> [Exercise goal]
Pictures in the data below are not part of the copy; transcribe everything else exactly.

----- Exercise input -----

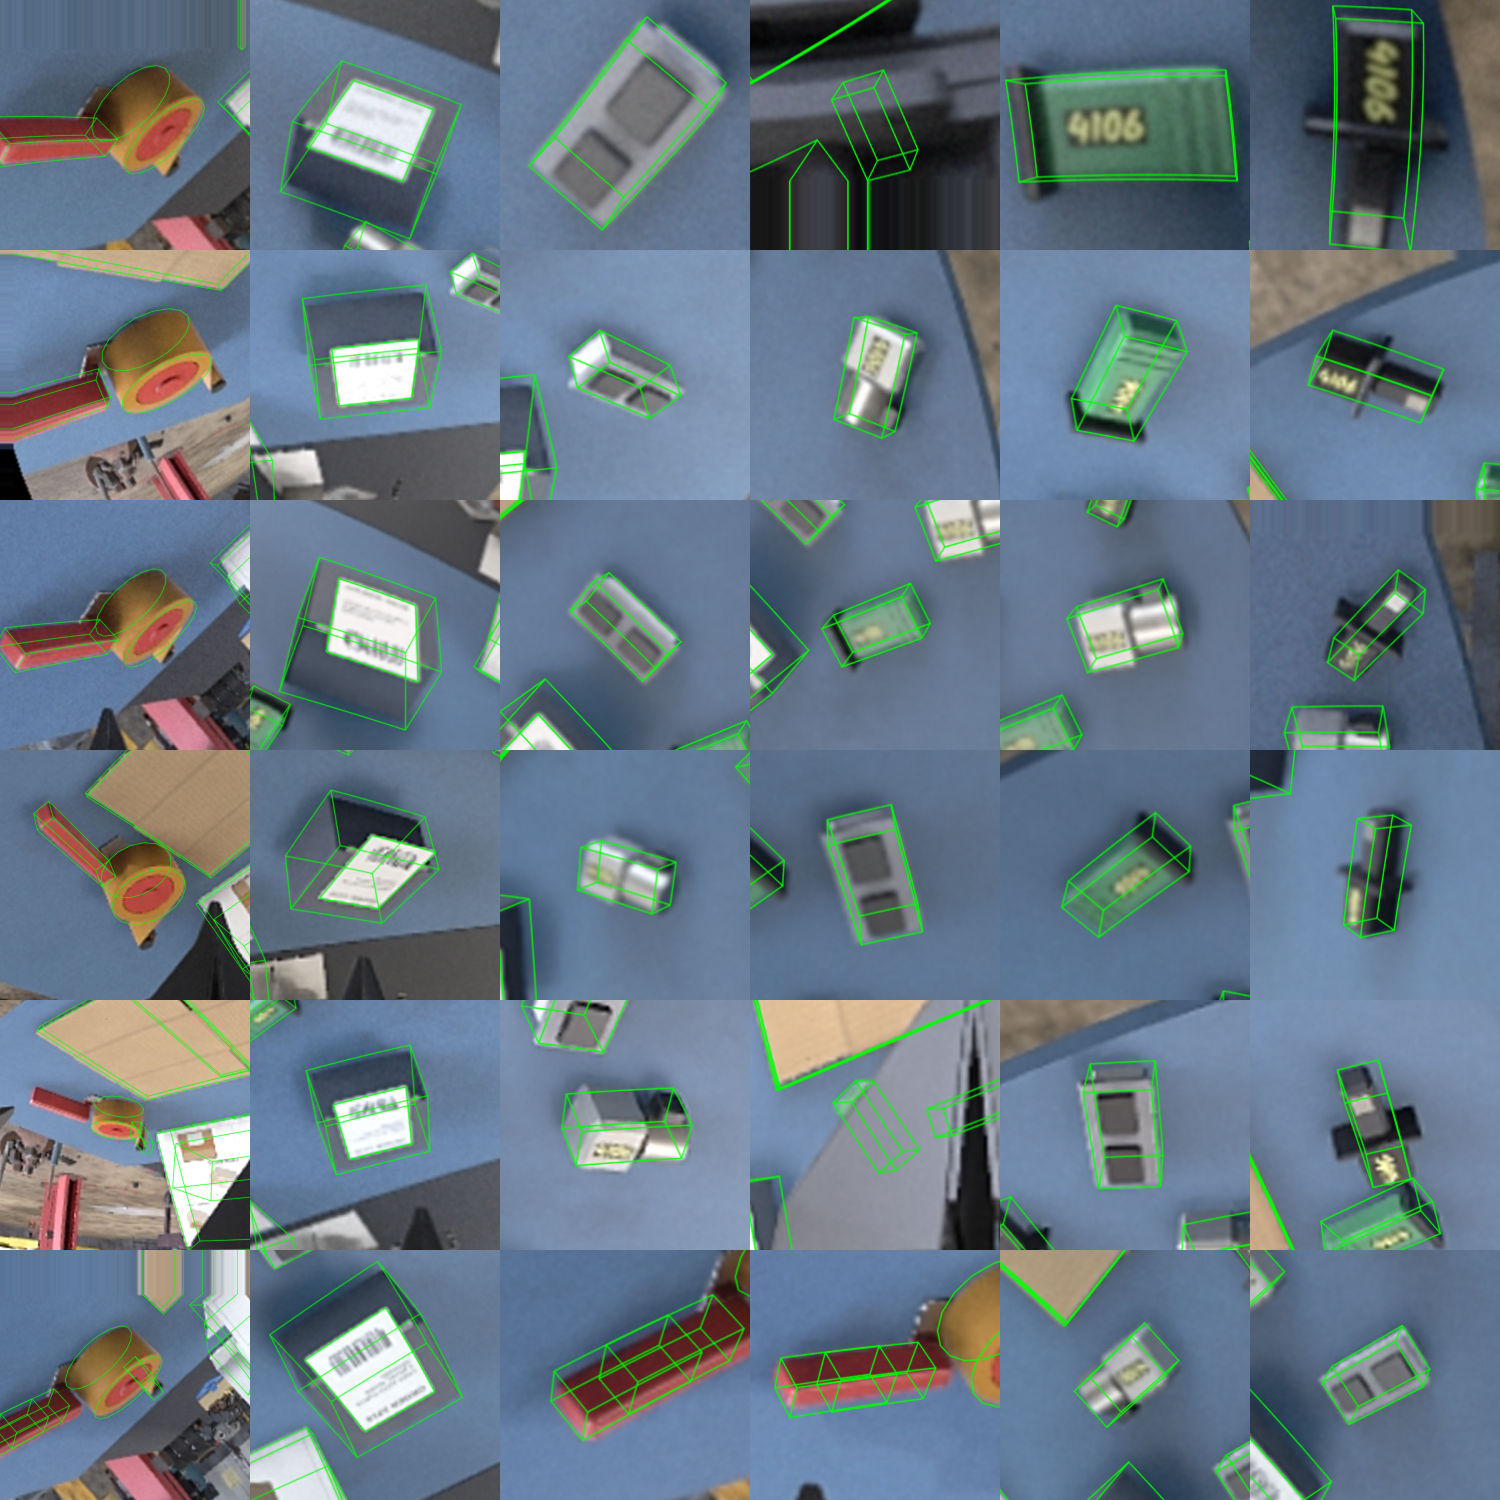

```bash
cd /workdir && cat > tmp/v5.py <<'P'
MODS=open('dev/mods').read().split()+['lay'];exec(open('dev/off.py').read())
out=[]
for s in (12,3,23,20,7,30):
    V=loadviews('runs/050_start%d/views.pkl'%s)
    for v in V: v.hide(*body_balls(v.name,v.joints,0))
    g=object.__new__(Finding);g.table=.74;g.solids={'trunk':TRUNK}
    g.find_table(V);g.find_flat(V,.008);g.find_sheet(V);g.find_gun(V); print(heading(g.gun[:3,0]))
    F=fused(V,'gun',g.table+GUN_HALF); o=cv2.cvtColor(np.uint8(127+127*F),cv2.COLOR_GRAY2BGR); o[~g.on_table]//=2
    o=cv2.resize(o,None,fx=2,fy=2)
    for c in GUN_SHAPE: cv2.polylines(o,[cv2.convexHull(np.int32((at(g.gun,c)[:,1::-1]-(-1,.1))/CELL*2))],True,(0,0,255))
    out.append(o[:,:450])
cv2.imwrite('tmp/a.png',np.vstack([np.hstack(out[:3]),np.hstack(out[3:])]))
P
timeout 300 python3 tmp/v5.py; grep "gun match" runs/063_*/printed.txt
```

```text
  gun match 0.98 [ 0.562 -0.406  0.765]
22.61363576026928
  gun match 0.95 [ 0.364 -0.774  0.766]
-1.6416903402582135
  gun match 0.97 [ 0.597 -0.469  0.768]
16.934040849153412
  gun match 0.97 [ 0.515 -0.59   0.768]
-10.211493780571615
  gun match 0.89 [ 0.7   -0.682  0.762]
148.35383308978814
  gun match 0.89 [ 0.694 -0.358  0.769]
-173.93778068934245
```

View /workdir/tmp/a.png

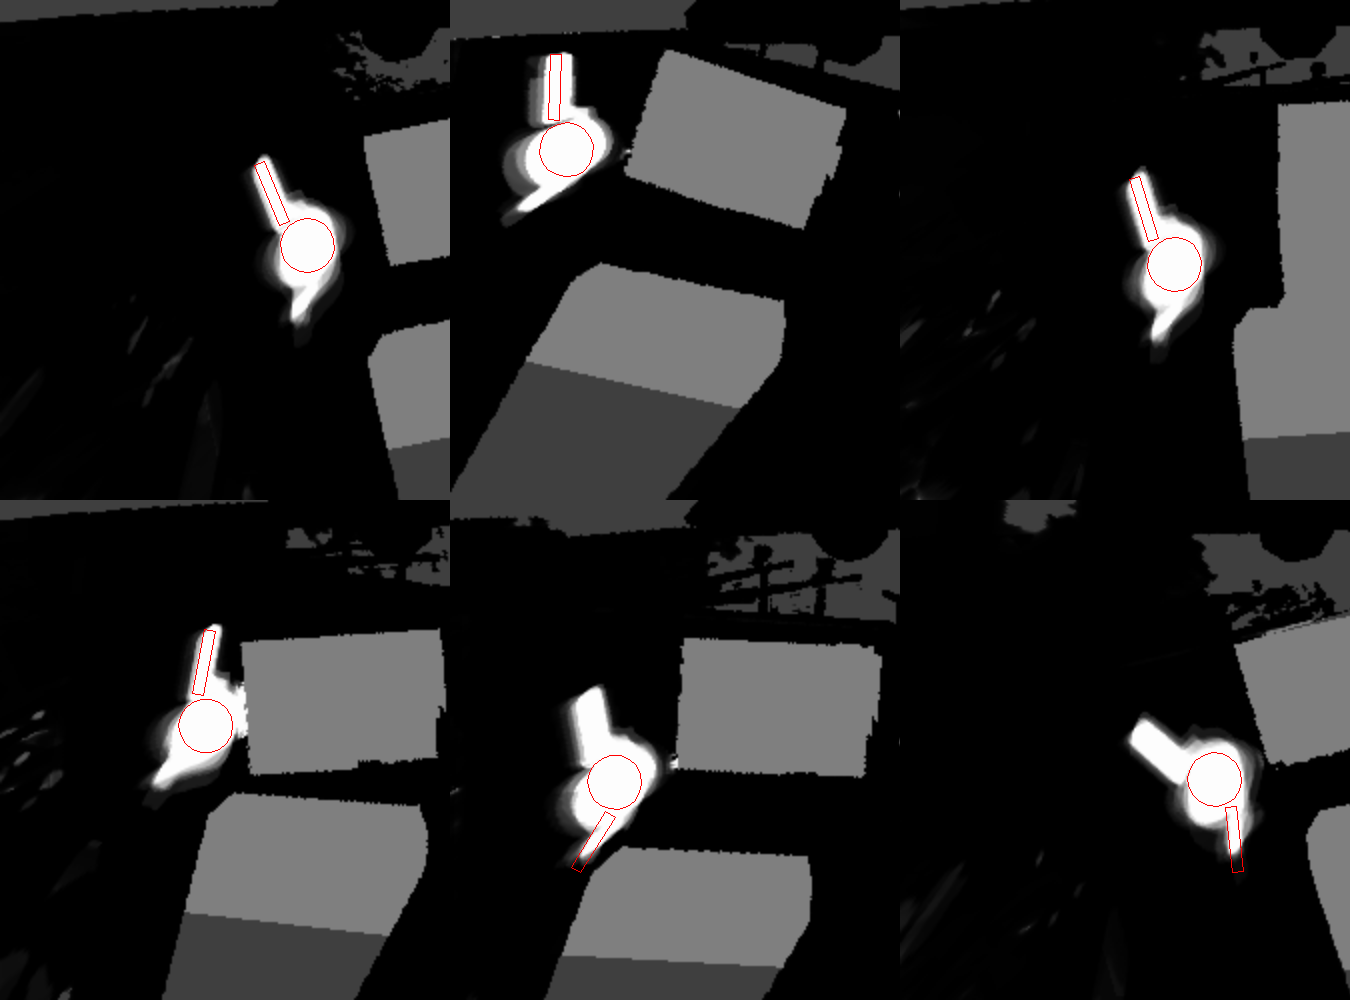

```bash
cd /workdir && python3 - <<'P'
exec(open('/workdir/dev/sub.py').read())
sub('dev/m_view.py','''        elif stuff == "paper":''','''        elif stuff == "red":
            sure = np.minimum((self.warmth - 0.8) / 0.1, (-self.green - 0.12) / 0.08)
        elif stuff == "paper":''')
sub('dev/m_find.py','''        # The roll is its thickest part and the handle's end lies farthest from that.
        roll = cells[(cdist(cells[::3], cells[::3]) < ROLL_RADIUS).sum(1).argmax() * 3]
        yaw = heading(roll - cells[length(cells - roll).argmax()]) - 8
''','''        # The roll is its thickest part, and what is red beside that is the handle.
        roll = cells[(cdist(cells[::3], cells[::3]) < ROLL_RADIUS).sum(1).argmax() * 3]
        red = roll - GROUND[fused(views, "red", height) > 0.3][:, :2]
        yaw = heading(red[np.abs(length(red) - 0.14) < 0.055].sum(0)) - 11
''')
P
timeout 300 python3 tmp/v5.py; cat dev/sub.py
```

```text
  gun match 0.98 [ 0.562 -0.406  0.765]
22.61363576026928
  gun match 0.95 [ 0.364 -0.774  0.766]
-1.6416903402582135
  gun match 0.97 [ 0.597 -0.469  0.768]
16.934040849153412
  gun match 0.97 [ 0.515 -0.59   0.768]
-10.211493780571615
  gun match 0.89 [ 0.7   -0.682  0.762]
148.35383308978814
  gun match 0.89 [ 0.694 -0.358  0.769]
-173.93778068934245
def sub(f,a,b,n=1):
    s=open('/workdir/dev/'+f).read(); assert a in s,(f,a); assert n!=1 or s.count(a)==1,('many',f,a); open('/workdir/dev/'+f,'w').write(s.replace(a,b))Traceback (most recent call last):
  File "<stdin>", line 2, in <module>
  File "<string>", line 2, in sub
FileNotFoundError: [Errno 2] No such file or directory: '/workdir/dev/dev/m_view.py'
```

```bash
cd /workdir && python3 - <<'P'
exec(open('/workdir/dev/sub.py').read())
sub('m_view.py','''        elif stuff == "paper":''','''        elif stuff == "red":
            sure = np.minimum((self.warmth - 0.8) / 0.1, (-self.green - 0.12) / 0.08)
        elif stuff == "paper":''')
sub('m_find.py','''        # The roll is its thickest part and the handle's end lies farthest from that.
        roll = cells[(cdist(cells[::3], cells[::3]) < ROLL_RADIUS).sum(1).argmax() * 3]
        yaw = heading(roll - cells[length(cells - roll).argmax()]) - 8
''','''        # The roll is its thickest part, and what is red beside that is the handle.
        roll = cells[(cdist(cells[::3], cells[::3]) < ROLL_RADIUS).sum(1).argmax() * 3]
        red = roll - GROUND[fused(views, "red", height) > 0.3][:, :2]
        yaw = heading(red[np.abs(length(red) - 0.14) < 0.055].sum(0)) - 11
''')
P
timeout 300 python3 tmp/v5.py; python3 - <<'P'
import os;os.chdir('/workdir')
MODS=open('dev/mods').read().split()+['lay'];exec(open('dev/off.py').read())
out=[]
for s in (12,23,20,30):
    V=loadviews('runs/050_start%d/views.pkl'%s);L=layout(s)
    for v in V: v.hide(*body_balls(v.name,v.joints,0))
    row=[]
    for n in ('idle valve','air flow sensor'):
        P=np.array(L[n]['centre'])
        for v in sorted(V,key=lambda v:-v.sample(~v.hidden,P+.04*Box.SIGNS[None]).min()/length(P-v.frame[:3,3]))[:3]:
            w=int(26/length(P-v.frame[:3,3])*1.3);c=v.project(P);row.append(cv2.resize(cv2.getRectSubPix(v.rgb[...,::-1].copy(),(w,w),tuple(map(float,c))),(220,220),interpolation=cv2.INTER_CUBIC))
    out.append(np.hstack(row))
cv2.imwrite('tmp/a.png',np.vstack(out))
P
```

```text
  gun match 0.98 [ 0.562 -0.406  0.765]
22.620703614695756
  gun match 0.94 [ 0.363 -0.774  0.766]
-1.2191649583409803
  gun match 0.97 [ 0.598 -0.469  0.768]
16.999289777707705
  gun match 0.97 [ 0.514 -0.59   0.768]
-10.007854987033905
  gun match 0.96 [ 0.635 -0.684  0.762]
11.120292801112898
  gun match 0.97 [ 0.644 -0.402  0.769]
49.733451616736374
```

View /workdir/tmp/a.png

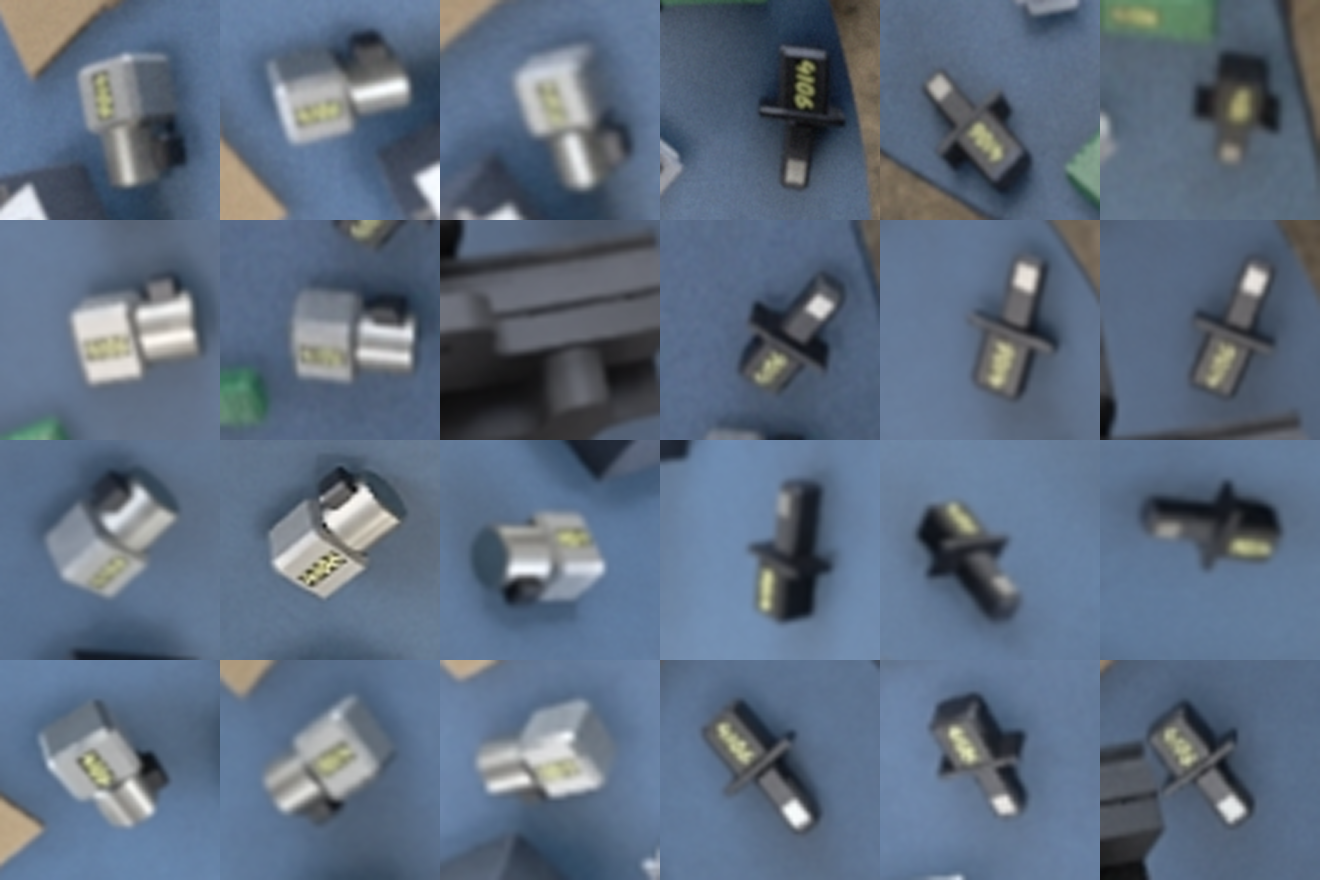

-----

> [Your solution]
```bash
cd /workdir && cat > tmp/v5.py <<'P'
MODS=open('dev/mods').read().split()+['lay'];exec(open('dev/off.py').read())
out=[]
for s in (12,3,23,20,7,30):
    V=loadviews('runs/050_start%d/views.pkl'%s)
    for v in V: v.hide(*body_balls(v.name,v.joints,0))
    g=object.__new__(Finding);g.table=.74;g.solids={'trunk':TRUNK}
    g.find_table(V);g.find_flat(V,.008);g.find_sheet(V);g.find_gun(V); print(heading(g.gun[:3,0]))
    F=fused(V,'gun',g.table+GUN_HALF); o=cv2.cvtColor(np.uint8(127+127*F),cv2.COLOR_GRAY2BGR); o[~g.on_table]//=2
    o=cv2.resize(o,None,fx=2,fy=2)
    for c in GUN_SHAPE: cv2.polylines(o,[cv2.convexHull(np.int32((at(g.gun,c)[:,1::-1]-(-1,.1))/CELL*2))],True,(0,0,255))
    out.append(o[:,:450])
cv2.imwrite('tmp/a.png',np.vstack([np.hstack(out[:3]),np.hstack(out[3:])]))
P
timeout 300 python3 tmp/v5.py; grep "gun match" runs/063_*/printed.txt
```

```text
  gun match 0.98 [ 0.562 -0.406  0.765]
22.61363576026928
  gun match 0.95 [ 0.364 -0.774  0.766]
-1.6416903402582135
  gun match 0.97 [ 0.597 -0.469  0.768]
16.934040849153412
  gun match 0.97 [ 0.515 -0.59   0.768]
-10.211493780571615
  gun match 0.89 [ 0.7   -0.682  0.762]
148.35383308978814
  gun match 0.89 [ 0.694 -0.358  0.769]
-173.93778068934245
```

View /workdir/tmp/a.png


```bash
cd /workdir && python3 - <<'P'
exec(open('/workdir/dev/sub.py').read())
sub('dev/m_view.py','''        elif stuff == "paper":''','''        elif stuff == "red":
            sure = np.minimum((self.warmth - 0.8) / 0.1, (-self.green - 0.12) / 0.08)
        elif stuff == "paper":''')
sub('dev/m_find.py','''        # The roll is its thickest part and the handle's end lies farthest from that.
        roll = cells[(cdist(cells[::3], cells[::3]) < ROLL_RADIUS).sum(1).argmax() * 3]
        yaw = heading(roll - cells[length(cells - roll).argmax()]) - 8
''','''        # The roll is its thickest part, and what is red beside that is the handle.
        roll = cells[(cdist(cells[::3], cells[::3]) < ROLL_RADIUS).sum(1).argmax() * 3]
        red = roll - GROUND[fused(views, "red", height) > 0.3][:, :2]
        yaw = heading(red[np.abs(length(red) - 0.14) < 0.055].sum(0)) - 11
''')
P
timeout 300 python3 tmp/v5.py; cat dev/sub.py
```

```text
  gun match 0.98 [ 0.562 -0.406  0.765]
22.61363576026928
  gun match 0.95 [ 0.364 -0.774  0.766]
-1.6416903402582135
  gun match 0.97 [ 0.597 -0.469  0.768]
16.934040849153412
  gun match 0.97 [ 0.515 -0.59   0.768]
-10.211493780571615
  gun match 0.89 [ 0.7   -0.682  0.762]
148.35383308978814
  gun match 0.89 [ 0.694 -0.358  0.769]
-173.93778068934245
def sub(f,a,b,n=1):
    s=open('/workdir/dev/'+f).read(); assert a in s,(f,a); assert n!=1 or s.count(a)==1,('many',f,a); open('/workdir/dev/'+f,'w').write(s.replace(a,b))Traceback (most recent call last):
  File "<stdin>", line 2, in <module>
  File "<string>", line 2, in sub
FileNotFoundError: [Errno 2] No such file or directory: '/workdir/dev/dev/m_view.py'
```

```bash
cd /workdir && python3 - <<'P'
exec(open('/workdir/dev/sub.py').read())
sub('m_view.py','''        elif stuff == "paper":''','''        elif stuff == "red":
            sure = np.minimum((self.warmth - 0.8) / 0.1, (-self.green - 0.12) / 0.08)
        elif stuff == "paper":''')
sub('m_find.py','''        # The roll is its thickest part and the handle's end lies farthest from that.
        roll = cells[(cdist(cells[::3], cells[::3]) < ROLL_RADIUS).sum(1).argmax() * 3]
        yaw = heading(roll - cells[length(cells - roll).argmax()]) - 8
''','''        # The roll is its thickest part, and what is red beside that is the handle.
        roll = cells[(cdist(cells[::3], cells[::3]) < ROLL_RADIUS).sum(1).argmax() * 3]
        red = roll - GROUND[fused(views, "red", height) > 0.3][:, :2]
        yaw = heading(red[np.abs(length(red) - 0.14) < 0.055].sum(0)) - 11
''')
P
timeout 300 python3 tmp/v5.py; python3 - <<'P'
import os;os.chdir('/workdir')
MODS=open('dev/mods').read().split()+['lay'];exec(open('dev/off.py').read())
out=[]
for s in (12,23,20,30):
    V=loadviews('runs/050_start%d/views.pkl'%s);L=layout(s)
    for v in V: v.hide(*body_balls(v.name,v.joints,0))
    row=[]
    for n in ('idle valve','air flow sensor'):
        P=np.array(L[n]['centre'])
        for v in sorted(V,key=lambda v:-v.sample(~v.hidden,P+.04*Box.SIGNS[None]).min()/length(P-v.frame[:3,3]))[:3]:
            w=int(26/length(P-v.frame[:3,3])*1.3);c=v.project(P);row.append(cv2.resize(cv2.getRectSubPix(v.rgb[...,::-1].copy(),(w,w),tuple(map(float,c))),(220,220),interpolation=cv2.INTER_CUBIC))
    out.append(np.hstack(row))
cv2.imwrite('tmp/a.png',np.vstack(out))
P
```

```text
  gun match 0.98 [ 0.562 -0.406  0.765]
22.620703614695756
  gun match 0.94 [ 0.363 -0.774  0.766]
-1.2191649583409803
  gun match 0.97 [ 0.598 -0.469  0.768]
16.999289777707705
  gun match 0.97 [ 0.514 -0.59   0.768]
-10.007854987033905
  gun match 0.96 [ 0.635 -0.684  0.762]
11.120292801112898
  gun match 0.97 [ 0.644 -0.402  0.769]
49.733451616736374
```

View /workdir/tmp/a.png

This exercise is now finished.